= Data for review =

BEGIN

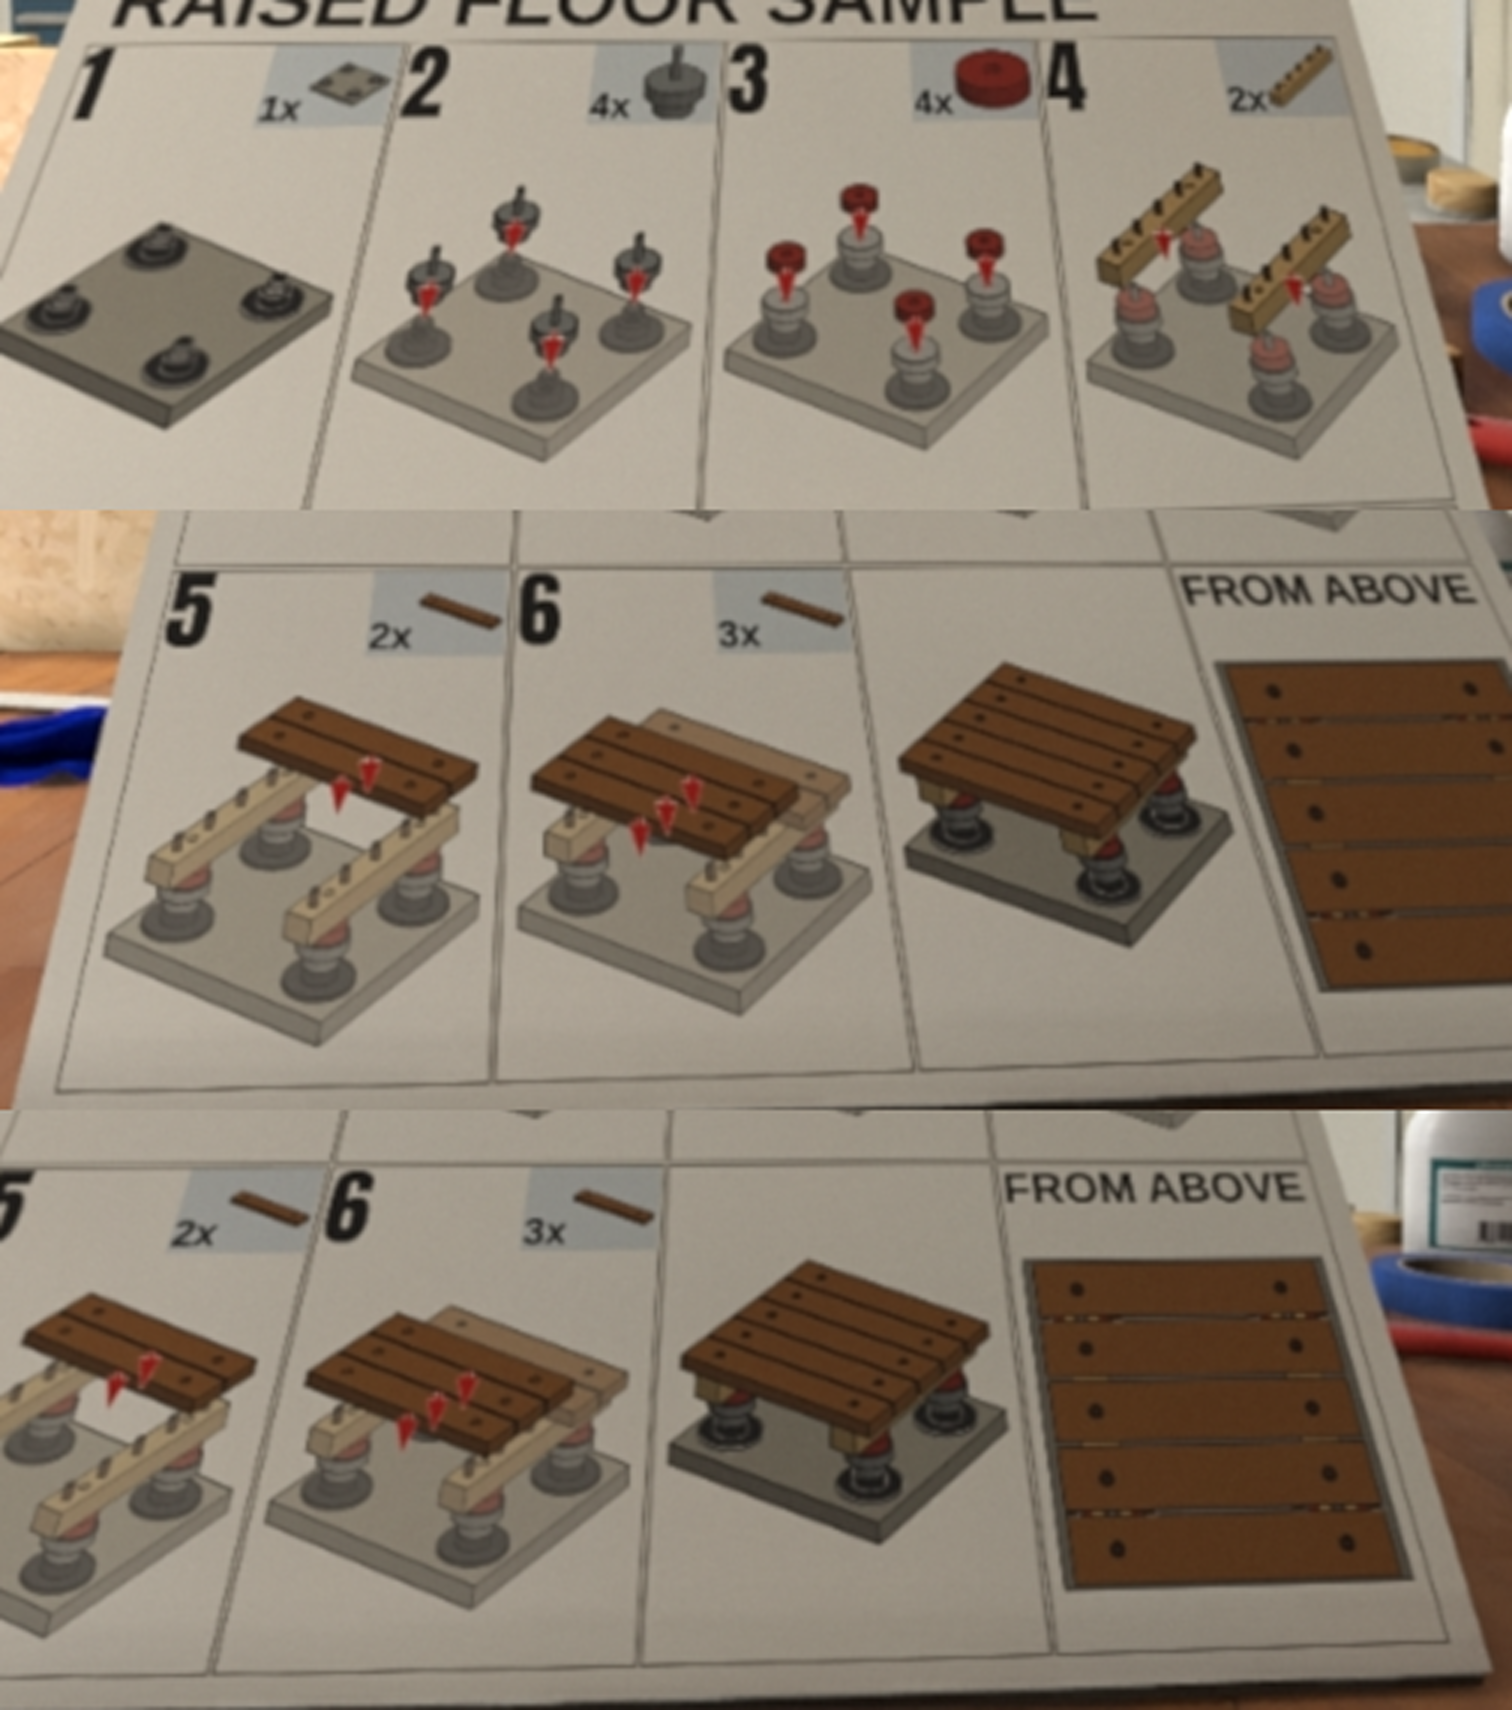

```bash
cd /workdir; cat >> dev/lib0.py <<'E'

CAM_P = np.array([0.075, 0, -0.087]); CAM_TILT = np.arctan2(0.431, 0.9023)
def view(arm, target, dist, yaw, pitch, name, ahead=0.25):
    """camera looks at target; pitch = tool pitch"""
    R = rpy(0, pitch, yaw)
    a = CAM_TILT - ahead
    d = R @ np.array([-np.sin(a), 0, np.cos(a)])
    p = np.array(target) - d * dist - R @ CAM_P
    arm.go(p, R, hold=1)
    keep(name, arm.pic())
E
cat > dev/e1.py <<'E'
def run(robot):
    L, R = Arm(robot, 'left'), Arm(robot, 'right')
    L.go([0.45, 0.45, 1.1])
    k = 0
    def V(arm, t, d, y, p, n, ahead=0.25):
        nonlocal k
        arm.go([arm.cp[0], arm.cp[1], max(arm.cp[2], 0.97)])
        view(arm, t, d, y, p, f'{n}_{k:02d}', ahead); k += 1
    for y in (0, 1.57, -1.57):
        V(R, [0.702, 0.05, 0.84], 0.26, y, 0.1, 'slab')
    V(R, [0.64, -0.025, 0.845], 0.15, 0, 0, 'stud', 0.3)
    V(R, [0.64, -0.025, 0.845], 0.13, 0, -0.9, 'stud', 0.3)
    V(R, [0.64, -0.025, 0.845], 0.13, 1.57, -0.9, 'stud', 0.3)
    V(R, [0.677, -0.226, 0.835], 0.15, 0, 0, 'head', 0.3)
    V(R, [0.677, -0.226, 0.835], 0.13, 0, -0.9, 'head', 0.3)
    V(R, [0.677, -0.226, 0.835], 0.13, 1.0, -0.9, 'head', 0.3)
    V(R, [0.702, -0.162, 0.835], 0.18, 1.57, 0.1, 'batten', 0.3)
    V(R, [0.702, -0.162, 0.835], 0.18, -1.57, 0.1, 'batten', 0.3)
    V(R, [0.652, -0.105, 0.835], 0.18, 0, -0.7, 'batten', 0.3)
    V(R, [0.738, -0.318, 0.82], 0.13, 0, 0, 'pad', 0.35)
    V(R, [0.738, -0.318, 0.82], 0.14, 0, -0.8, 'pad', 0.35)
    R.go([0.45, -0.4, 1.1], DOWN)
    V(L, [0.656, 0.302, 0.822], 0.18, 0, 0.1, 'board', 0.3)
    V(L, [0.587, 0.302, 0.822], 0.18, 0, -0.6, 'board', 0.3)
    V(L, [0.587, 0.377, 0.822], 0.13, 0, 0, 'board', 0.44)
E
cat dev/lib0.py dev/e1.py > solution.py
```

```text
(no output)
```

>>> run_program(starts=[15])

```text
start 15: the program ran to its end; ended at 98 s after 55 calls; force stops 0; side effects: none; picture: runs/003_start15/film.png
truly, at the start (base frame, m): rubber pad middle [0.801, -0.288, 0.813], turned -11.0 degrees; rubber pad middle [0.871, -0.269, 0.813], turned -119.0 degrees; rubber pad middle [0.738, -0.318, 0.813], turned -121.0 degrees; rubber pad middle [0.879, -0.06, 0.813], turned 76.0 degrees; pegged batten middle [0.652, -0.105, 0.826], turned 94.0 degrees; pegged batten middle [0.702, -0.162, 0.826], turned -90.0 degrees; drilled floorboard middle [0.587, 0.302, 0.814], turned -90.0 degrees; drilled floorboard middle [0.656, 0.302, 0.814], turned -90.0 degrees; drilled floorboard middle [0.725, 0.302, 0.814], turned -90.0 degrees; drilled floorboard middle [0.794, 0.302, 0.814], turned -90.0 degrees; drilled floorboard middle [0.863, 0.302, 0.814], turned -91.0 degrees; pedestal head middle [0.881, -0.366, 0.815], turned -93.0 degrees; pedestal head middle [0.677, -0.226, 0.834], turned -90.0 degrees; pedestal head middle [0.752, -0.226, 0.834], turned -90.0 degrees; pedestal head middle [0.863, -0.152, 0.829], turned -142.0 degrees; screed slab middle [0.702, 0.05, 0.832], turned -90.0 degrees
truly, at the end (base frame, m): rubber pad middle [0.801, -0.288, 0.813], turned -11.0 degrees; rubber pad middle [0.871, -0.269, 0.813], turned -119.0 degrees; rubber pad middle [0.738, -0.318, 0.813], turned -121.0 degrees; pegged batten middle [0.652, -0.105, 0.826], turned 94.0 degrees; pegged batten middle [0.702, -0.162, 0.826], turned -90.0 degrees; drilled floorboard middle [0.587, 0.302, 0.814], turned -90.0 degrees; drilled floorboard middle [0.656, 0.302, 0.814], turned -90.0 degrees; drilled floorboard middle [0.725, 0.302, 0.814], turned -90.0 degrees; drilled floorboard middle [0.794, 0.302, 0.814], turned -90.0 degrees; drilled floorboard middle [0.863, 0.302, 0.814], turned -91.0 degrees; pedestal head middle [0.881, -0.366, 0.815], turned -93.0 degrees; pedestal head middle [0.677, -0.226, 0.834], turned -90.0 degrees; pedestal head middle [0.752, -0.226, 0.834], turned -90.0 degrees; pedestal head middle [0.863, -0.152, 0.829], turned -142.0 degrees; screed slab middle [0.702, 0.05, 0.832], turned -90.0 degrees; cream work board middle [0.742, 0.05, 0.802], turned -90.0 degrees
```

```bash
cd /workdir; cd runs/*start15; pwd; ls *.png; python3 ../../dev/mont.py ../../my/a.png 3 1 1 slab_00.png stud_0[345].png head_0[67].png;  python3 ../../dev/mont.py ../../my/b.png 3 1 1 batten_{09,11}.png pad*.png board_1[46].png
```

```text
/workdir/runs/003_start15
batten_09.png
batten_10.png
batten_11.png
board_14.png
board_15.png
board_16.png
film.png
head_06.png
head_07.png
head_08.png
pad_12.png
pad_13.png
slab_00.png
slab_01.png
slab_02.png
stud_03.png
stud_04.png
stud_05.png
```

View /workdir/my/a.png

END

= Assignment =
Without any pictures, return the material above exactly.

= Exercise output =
```bash
cd /workdir; cat >> dev/lib0.py <<'E'

CAM_P = np.array([0.075, 0, -0.087]); CAM_TILT = np.arctan2(0.431, 0.9023)
def view(arm, target, dist, yaw, pitch, name, ahead=0.25):
    """camera looks at target; pitch = tool pitch"""
    R = rpy(0, pitch, yaw)
    a = CAM_TILT - ahead
    d = R @ np.array([-np.sin(a), 0, np.cos(a)])
    p = np.array(target) - d * dist - R @ CAM_P
    arm.go(p, R, hold=1)
    keep(name, arm.pic())
E
cat > dev/e1.py <<'E'
def run(robot):
    L, R = Arm(robot, 'left'), Arm(robot, 'right')
    L.go([0.45, 0.45, 1.1])
    k = 0
    def V(arm, t, d, y, p, n, ahead=0.25):
        nonlocal k
        arm.go([arm.cp[0], arm.cp[1], max(arm.cp[2], 0.97)])
        view(arm, t, d, y, p, f'{n}_{k:02d}', ahead); k += 1
    for y in (0, 1.57, -1.57):
        V(R, [0.702, 0.05, 0.84], 0.26, y, 0.1, 'slab')
    V(R, [0.64, -0.025, 0.845], 0.15, 0, 0, 'stud', 0.3)
    V(R, [0.64, -0.025, 0.845], 0.13, 0, -0.9, 'stud', 0.3)
    V(R, [0.64, -0.025, 0.845], 0.13, 1.57, -0.9, 'stud', 0.3)
    V(R, [0.677, -0.226, 0.835], 0.15, 0, 0, 'head', 0.3)
    V(R, [0.677, -0.226, 0.835], 0.13, 0, -0.9, 'head', 0.3)
    V(R, [0.677, -0.226, 0.835], 0.13, 1.0, -0.9, 'head', 0.3)
    V(R, [0.702, -0.162, 0.835], 0.18, 1.57, 0.1, 'batten', 0.3)
    V(R, [0.702, -0.162, 0.835], 0.18, -1.57, 0.1, 'batten', 0.3)
    V(R, [0.652, -0.105, 0.835], 0.18, 0, -0.7, 'batten', 0.3)
    V(R, [0.738, -0.318, 0.82], 0.13, 0, 0, 'pad', 0.35)
    V(R, [0.738, -0.318, 0.82], 0.14, 0, -0.8, 'pad', 0.35)
    R.go([0.45, -0.4, 1.1], DOWN)
    V(L, [0.656, 0.302, 0.822], 0.18, 0, 0.1, 'board', 0.3)
    V(L, [0.587, 0.302, 0.822], 0.18, 0, -0.6, 'board', 0.3)
    V(L, [0.587, 0.377, 0.822], 0.13, 0, 0, 'board', 0.44)
E
cat dev/lib0.py dev/e1.py > solution.py
```

```text
(no output)
```

>>> run_program(starts=[15])

```text
start 15: the program ran to its end; ended at 98 s after 55 calls; force stops 0; side effects: none; picture: runs/003_start15/film.png
truly, at the start (base frame, m): rubber pad middle [0.801, -0.288, 0.813], turned -11.0 degrees; rubber pad middle [0.871, -0.269, 0.813], turned -119.0 degrees; rubber pad middle [0.738, -0.318, 0.813], turned -121.0 degrees; rubber pad middle [0.879, -0.06, 0.813], turned 76.0 degrees; pegged batten middle [0.652, -0.105, 0.826], turned 94.0 degrees; pegged batten middle [0.702, -0.162, 0.826], turned -90.0 degrees; drilled floorboard middle [0.587, 0.302, 0.814], turned -90.0 degrees; drilled floorboard middle [0.656, 0.302, 0.814], turned -90.0 degrees; drilled floorboard middle [0.725, 0.302, 0.814], turned -90.0 degrees; drilled floorboard middle [0.794, 0.302, 0.814], turned -90.0 degrees; drilled floorboard middle [0.863, 0.302, 0.814], turned -91.0 degrees; pedestal head middle [0.881, -0.366, 0.815], turned -93.0 degrees; pedestal head middle [0.677, -0.226, 0.834], turned -90.0 degrees; pedestal head middle [0.752, -0.226, 0.834], turned -90.0 degrees; pedestal head middle [0.863, -0.152, 0.829], turned -142.0 degrees; screed slab middle [0.702, 0.05, 0.832], turned -90.0 degrees
truly, at the end (base frame, m): rubber pad middle [0.801, -0.288, 0.813], turned -11.0 degrees; rubber pad middle [0.871, -0.269, 0.813], turned -119.0 degrees; rubber pad middle [0.738, -0.318, 0.813], turned -121.0 degrees; pegged batten middle [0.652, -0.105, 0.826], turned 94.0 degrees; pegged batten middle [0.702, -0.162, 0.826], turned -90.0 degrees; drilled floorboard middle [0.587, 0.302, 0.814], turned -90.0 degrees; drilled floorboard middle [0.656, 0.302, 0.814], turned -90.0 degrees; drilled floorboard middle [0.725, 0.302, 0.814], turned -90.0 degrees; drilled floorboard middle [0.794, 0.302, 0.814], turned -90.0 degrees; drilled floorboard middle [0.863, 0.302, 0.814], turned -91.0 degrees; pedestal head middle [0.881, -0.366, 0.815], turned -93.0 degrees; pedestal head middle [0.677, -0.226, 0.834], turned -90.0 degrees; pedestal head middle [0.752, -0.226, 0.834], turned -90.0 degrees; pedestal head middle [0.863, -0.152, 0.829], turned -142.0 degrees; screed slab middle [0.702, 0.05, 0.832], turned -90.0 degrees; cream work board middle [0.742, 0.05, 0.802], turned -90.0 degrees
```

```bash
cd /workdir; cd runs/*start15; pwd; ls *.png; python3 ../../dev/mont.py ../../my/a.png 3 1 1 slab_00.png stud_0[345].png head_0[67].png;  python3 ../../dev/mont.py ../../my/b.png 3 1 1 batten_{09,11}.png pad*.png board_1[46].png
```

```text
/workdir/runs/003_start15
batten_09.png
batten_10.png
batten_11.png
board_14.png
board_15.png
board_16.png
film.png
head_06.png
head_07.png
head_08.png
pad_12.png
pad_13.png
slab_00.png
slab_01.png
slab_02.png
stud_03.png
stud_04.png
stud_05.png
```

View /workdir/my/a.png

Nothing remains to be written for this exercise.